Keputusan publikasi; editor harus memastikan proses penelaahan naskah secara menyeluruh, transparan, objektif, adil, dan bijaksana. Hal tersebut menjadi dasar editor dalam mengambil keputusan terhadap suatu naskah, ditolak atau diterima. Dalam hal ini, dewan editor berperan sebagai tim seleksi naskah.

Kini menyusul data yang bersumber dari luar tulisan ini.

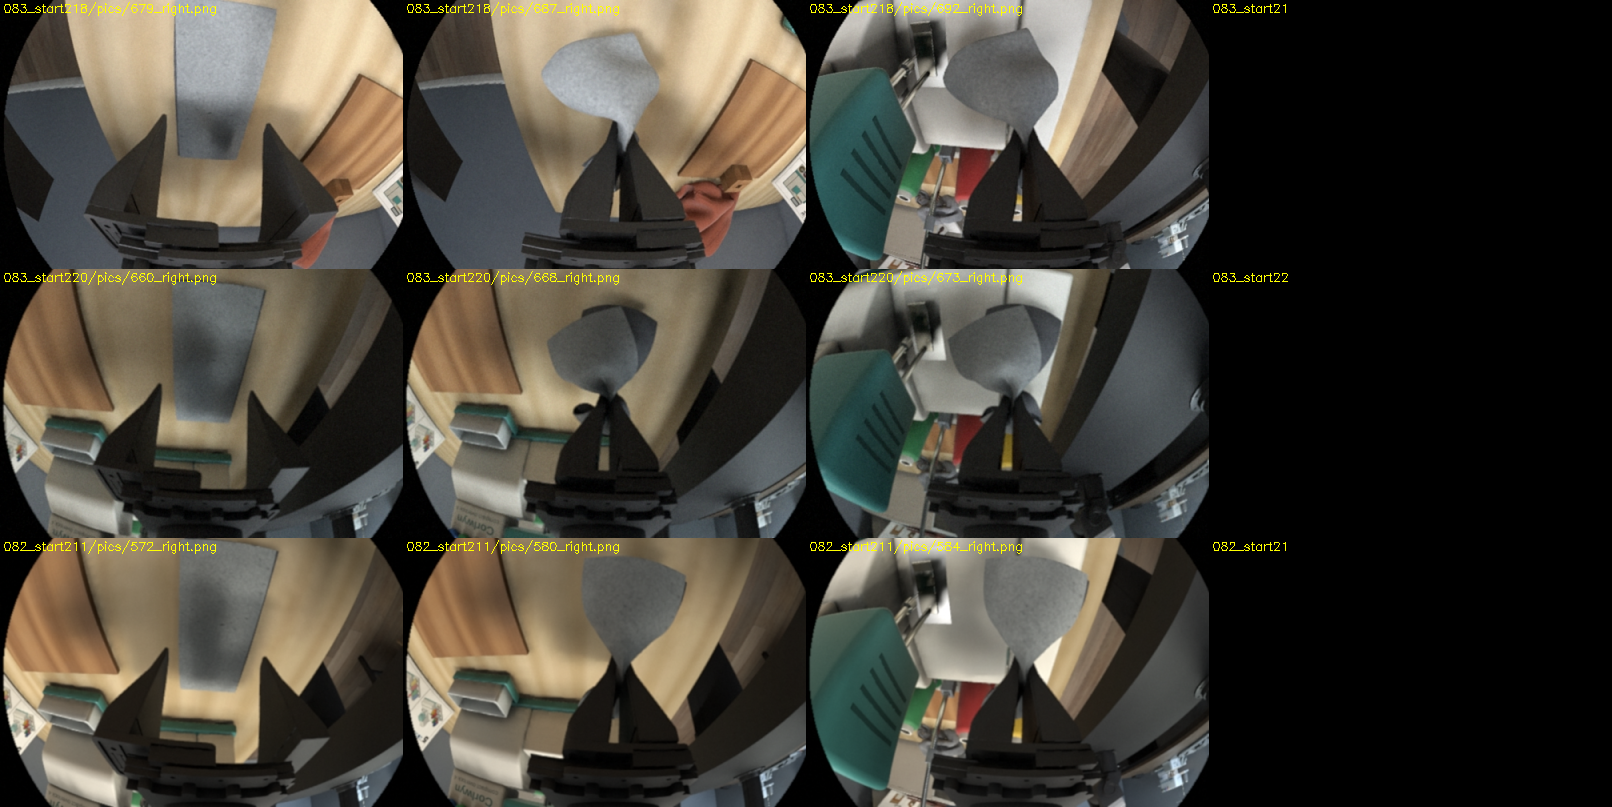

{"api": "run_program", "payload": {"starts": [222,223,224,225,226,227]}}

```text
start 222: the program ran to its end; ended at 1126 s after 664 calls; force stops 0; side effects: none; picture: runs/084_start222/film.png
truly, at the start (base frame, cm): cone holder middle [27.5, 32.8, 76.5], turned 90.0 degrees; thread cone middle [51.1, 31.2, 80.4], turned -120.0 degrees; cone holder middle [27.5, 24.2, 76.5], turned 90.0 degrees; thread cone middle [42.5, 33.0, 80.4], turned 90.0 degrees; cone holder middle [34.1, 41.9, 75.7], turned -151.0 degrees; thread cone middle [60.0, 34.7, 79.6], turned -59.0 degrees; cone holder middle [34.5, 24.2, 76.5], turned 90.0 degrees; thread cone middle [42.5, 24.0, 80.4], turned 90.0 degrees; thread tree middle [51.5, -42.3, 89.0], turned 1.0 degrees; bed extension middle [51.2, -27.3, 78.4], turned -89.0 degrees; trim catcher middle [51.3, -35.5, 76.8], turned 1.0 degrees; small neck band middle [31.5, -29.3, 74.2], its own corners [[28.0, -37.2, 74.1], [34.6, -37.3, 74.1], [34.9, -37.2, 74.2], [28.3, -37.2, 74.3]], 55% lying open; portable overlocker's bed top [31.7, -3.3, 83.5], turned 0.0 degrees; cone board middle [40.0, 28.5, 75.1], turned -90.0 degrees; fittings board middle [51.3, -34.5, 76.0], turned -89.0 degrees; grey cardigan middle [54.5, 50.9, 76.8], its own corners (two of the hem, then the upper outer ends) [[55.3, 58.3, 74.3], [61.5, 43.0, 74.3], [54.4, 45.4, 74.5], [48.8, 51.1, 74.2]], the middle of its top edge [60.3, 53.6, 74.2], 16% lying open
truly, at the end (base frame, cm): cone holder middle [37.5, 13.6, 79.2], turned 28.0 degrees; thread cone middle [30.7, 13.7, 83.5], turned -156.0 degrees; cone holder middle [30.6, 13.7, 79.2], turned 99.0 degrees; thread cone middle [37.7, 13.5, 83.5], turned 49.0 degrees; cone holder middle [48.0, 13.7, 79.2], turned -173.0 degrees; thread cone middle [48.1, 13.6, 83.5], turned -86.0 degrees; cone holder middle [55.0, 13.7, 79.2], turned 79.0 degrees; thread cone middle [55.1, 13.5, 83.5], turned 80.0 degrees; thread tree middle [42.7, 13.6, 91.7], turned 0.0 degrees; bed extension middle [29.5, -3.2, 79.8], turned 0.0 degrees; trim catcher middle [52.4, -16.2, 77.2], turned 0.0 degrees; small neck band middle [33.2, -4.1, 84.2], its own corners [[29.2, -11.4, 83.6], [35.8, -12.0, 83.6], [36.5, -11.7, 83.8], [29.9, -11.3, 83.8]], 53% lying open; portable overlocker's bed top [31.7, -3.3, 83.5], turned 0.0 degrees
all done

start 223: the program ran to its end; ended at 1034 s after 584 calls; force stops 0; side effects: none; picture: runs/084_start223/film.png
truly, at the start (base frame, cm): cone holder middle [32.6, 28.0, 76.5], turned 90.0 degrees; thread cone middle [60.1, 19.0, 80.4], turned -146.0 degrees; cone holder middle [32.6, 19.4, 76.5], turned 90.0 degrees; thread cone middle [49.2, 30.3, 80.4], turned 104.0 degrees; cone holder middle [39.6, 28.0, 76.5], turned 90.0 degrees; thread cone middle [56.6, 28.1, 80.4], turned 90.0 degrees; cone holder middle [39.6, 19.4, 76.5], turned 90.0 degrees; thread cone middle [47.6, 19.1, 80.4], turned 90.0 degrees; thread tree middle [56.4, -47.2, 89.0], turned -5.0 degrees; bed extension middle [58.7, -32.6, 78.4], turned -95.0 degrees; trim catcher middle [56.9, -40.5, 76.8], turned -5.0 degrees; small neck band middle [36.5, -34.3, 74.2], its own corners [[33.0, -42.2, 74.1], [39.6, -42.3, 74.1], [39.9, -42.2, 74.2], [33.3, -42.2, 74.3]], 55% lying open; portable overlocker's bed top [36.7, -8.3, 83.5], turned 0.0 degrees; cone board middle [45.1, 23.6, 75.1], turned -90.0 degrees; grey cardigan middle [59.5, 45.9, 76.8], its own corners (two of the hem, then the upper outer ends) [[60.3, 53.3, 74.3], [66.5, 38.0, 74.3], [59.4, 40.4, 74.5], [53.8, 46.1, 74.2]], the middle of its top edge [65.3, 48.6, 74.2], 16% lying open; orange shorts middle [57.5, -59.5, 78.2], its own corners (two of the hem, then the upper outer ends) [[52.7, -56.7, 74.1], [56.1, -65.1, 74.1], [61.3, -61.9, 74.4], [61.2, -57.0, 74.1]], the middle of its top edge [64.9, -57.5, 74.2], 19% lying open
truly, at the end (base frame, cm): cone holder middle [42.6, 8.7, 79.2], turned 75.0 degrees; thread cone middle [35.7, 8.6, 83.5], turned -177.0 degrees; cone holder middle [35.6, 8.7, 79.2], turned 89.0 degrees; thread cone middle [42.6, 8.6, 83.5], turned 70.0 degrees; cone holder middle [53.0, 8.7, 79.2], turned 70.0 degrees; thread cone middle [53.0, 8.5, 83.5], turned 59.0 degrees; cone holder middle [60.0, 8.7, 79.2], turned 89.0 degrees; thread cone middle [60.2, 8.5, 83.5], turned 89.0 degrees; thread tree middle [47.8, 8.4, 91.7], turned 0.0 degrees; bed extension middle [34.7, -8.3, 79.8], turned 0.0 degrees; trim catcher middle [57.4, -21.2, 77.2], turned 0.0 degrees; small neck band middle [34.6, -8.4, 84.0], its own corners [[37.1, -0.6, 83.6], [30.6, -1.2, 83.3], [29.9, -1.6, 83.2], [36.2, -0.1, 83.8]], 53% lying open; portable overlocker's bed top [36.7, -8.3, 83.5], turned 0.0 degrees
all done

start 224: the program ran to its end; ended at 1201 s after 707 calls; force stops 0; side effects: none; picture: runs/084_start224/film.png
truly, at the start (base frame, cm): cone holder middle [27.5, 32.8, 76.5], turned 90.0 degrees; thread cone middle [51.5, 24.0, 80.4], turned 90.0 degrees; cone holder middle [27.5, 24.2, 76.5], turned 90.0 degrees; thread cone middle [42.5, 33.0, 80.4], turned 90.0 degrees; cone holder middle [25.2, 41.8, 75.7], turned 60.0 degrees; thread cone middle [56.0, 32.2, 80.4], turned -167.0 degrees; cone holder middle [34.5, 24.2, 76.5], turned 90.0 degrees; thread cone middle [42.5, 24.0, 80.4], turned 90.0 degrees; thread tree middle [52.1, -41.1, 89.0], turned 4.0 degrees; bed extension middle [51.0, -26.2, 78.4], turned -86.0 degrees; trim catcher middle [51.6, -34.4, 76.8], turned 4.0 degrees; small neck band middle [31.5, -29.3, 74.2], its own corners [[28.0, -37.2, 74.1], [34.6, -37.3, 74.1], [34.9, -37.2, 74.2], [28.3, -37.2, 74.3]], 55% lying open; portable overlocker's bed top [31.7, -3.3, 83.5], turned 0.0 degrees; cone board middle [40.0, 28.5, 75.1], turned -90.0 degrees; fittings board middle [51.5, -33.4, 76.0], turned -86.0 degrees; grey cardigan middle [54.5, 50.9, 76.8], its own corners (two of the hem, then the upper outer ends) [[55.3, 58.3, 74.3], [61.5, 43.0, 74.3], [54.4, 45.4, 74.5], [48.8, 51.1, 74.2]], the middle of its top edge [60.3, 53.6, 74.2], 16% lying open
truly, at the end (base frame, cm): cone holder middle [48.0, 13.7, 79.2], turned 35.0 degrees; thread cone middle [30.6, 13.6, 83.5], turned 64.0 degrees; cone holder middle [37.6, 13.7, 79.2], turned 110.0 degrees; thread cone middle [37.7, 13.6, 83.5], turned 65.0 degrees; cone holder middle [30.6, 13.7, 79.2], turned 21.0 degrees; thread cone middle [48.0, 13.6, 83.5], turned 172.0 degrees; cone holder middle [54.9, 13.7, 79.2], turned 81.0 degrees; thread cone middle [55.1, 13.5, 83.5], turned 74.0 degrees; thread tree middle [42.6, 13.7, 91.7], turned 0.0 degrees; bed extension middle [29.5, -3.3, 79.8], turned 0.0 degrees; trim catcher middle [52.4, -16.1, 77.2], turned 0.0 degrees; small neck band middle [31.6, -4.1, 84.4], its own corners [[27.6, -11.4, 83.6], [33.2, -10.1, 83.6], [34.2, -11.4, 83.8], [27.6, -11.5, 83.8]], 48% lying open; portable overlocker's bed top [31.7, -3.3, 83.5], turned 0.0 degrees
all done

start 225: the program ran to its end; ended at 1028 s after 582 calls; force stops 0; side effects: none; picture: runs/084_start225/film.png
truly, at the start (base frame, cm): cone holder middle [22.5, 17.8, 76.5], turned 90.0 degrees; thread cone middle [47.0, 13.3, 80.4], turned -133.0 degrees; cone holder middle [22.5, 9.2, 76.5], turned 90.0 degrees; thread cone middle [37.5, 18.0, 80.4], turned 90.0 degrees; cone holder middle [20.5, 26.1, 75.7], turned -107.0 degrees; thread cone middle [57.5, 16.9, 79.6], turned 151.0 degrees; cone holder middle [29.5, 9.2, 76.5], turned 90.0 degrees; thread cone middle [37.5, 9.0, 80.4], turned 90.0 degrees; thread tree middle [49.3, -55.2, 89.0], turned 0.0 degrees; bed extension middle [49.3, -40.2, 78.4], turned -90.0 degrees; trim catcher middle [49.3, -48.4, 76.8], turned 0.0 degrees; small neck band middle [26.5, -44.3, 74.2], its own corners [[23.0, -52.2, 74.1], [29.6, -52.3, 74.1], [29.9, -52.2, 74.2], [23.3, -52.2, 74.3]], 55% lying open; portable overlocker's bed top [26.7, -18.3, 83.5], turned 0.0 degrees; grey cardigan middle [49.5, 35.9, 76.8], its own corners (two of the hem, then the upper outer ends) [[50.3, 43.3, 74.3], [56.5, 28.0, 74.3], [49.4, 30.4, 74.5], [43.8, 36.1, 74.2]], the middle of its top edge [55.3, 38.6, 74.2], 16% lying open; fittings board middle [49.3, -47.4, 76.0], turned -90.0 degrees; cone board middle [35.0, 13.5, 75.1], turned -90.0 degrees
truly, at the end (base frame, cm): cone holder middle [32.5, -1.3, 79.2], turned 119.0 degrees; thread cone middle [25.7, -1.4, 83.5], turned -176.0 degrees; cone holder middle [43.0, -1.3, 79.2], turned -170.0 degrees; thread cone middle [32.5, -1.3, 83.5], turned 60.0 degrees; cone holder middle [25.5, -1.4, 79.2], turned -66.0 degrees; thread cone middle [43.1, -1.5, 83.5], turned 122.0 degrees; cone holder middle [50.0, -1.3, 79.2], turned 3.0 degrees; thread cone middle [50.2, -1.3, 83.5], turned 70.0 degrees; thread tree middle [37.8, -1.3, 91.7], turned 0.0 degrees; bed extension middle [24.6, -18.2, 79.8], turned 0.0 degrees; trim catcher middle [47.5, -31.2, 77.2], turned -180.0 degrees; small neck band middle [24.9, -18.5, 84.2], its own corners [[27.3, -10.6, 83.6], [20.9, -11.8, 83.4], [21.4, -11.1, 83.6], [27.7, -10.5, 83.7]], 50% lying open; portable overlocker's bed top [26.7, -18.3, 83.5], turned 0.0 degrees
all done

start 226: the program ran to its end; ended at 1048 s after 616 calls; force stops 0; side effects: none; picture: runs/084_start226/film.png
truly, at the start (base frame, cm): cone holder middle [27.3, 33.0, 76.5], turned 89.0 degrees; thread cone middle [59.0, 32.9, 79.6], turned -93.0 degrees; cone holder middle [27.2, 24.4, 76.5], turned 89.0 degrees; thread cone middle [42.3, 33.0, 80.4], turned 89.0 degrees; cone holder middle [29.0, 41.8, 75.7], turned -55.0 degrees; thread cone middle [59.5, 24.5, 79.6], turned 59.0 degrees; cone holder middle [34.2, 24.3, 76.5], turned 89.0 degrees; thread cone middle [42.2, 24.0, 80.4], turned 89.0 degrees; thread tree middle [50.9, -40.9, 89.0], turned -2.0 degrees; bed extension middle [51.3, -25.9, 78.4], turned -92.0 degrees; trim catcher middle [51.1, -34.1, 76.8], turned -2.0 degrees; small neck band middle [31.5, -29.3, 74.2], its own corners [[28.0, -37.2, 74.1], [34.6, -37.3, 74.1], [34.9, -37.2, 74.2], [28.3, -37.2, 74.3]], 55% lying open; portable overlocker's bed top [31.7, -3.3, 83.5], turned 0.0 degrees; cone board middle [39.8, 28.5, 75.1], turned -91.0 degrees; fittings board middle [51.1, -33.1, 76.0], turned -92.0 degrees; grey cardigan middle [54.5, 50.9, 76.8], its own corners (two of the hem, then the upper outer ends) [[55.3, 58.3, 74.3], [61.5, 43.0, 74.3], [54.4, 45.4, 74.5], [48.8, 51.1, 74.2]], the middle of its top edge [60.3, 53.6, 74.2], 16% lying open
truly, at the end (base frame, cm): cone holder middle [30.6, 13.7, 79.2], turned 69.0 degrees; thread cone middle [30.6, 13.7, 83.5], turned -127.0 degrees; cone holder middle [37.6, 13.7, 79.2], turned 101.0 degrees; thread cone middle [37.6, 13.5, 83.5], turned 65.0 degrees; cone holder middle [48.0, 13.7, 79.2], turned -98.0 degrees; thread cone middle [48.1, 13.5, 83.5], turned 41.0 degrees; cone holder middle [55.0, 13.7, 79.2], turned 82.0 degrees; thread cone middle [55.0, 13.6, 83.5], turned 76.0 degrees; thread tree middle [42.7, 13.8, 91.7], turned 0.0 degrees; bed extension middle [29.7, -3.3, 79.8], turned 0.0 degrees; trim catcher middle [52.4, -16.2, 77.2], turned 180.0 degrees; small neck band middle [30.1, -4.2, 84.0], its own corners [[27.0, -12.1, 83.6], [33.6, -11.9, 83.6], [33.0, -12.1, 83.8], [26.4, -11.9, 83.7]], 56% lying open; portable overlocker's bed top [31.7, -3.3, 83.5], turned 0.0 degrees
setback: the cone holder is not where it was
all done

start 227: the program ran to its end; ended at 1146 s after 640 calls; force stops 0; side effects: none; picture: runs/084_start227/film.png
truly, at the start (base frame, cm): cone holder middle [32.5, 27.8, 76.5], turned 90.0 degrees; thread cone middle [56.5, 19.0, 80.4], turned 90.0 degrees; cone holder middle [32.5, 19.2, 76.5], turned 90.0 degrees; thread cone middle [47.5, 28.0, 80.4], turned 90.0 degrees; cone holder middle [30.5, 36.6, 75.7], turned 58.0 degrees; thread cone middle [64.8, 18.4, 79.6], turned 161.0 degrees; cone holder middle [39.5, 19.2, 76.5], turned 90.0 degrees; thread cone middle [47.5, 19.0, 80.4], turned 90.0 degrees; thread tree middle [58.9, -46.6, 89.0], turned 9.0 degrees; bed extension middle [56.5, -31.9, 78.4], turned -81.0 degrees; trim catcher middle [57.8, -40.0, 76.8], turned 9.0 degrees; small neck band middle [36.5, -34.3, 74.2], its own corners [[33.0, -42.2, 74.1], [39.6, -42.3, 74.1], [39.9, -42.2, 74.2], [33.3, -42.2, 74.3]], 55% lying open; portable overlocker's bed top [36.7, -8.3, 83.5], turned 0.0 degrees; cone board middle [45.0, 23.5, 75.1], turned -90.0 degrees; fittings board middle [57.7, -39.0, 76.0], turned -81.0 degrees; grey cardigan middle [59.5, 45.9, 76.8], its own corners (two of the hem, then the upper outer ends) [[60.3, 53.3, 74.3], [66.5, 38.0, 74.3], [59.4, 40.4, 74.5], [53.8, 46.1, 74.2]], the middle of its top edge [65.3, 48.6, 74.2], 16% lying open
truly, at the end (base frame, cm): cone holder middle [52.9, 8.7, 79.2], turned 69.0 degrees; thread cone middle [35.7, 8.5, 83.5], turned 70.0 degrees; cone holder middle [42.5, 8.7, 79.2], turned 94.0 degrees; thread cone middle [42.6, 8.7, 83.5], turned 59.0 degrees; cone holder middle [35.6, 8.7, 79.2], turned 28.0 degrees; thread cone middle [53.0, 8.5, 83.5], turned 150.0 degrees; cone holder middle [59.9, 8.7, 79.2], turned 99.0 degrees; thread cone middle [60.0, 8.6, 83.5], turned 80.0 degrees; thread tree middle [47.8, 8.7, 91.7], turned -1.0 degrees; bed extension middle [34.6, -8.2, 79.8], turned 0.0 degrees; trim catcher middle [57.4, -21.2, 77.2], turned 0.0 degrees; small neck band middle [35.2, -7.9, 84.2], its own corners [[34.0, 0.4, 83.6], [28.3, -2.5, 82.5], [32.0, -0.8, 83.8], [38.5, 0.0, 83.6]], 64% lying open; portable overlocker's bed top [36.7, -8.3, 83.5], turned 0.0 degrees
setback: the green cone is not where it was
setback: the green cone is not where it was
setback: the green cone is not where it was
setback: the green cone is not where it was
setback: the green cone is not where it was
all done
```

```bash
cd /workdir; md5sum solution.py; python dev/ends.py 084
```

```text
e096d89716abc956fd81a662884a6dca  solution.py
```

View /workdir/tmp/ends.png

  1. Informasi publikasi; editor harus memastikan bahwa panduan penulisan naskah bagi penulis dan pihak lain yang berkepentingan dapat diakses dan dibaca secara jelas, baik versi cetak maupun elektronik.
  2. Pembagian naskah peer-review; editor harus memastikan reviewer dan bahan naskah untuk review, serta menginformasikan ketentuan dan proses review naskah secara jelas ke reviewer.
  3. Objektivitas dan netralitas; editor harus objektif, netral, dan jujur dalam mengedit naskah, tanpa membedakan jenis kelamin, sisi bisnis, suku, agama, ras, antar-golongan, dan kewarganegaraan penulis.
  4. Kerahasiaan; editor harus menjaga setiap informasi dengan baik, khususnya yang terkait dengan privasi penulis dan distribusi naskahnya.
  5. Pengungkapan konflik kepentingan; editor harus memahami etika publikasi ilmiah di atas untuk menghindari adanya konflik kepentingan dengan pihak lain, sehingga proses penerbitan naskah berjalan lancar dan aman.

 

Etika Reviewer

  1. Objektivitas dan netralitas; reviewer harus jujur, objektif, tidak bias, independen, dan hanya berpihak pada kebenaran ilmiah. Proses penelaahan naskah dilakukan secara profesional tanpa membedakan jenis kelamin, sisi bisnis, suku, agama, ras, antar-golongan, dan kewarganegaraan penulis.
  2. Kejelasan sumber referensi; reviewer harus memastikan bahwa sumber referensi/kutipan naskah telah sesuai dan kredibel (dapat dipertanggungjawabkan). Jika ditemukan kesalahan atau penyimpangan dalam penulisan sumber referensi/kutipan, reviewer harus segera menginformasikan ke redaksi untuk dilakukan perbaikan oleh penulis sesuai catatan dari reviewer. 
  3. Efektivitas peer-review; reviewer harus merespon naskah yang telah dikirim oleh redaksi dan bekerja sesuai dengan waktu penelaahan naskah (peer-review) yang telah ditetapkan (maksimal 2 minggu). Apabila membutuhkan waktu tambahan dalam review naskah harus segera melaporkan (konfirmasi) ke sekretariat redaksi.
  4. Pengungkapan konflik kepentingan; reviewer harus memahami etika publikasi ilmiah di atas untuk menghindari adanya konflik kepentingan dengan pihak lain, sehingga proses penerbitan naskah berjalan lancar dan aman.

 

Etika Pengelola Jurnal

  1. Pengambilan keputusan; pengelola jurnal/dewan redaksi harus menjabarkan misi dan tujuan organisasi, khususnya yang berkaitan dengan penetapan kebijakan dan keputusan penerbitan jurnal tanpa adanya kepentingan tertentu.
  2. Kebebasan; pengelola jurnal harus memberikan kebebasan kepara reviewer dan editor untuk menciptakan suasana kerja yang nyaman serta menghargai privasi penulis.
  3. Jaminan dan promosi; pengelola jurnal harus menjamin dan melindungi hak kekayaan intelektual (hak cipta), serta transparan dalam mengelola dana yang diterima oleh pihak ketiga. Selain itu, pengelola jurnal harus mempublikasikan dan mempromosikan hasil terbitan ke masyarakat dengan memberikan jaminan kemanfaatan dalam penggunaan naskah.
  4. Pengungkapan konflik kepentingan; pengelola jurnal harus memahami etika publikasi ilmiah di atas untuk menghindari adanya konflik kepentingan dengan pihak lain, sehingga proses penerbitan naskah berjalan lancar dan aman.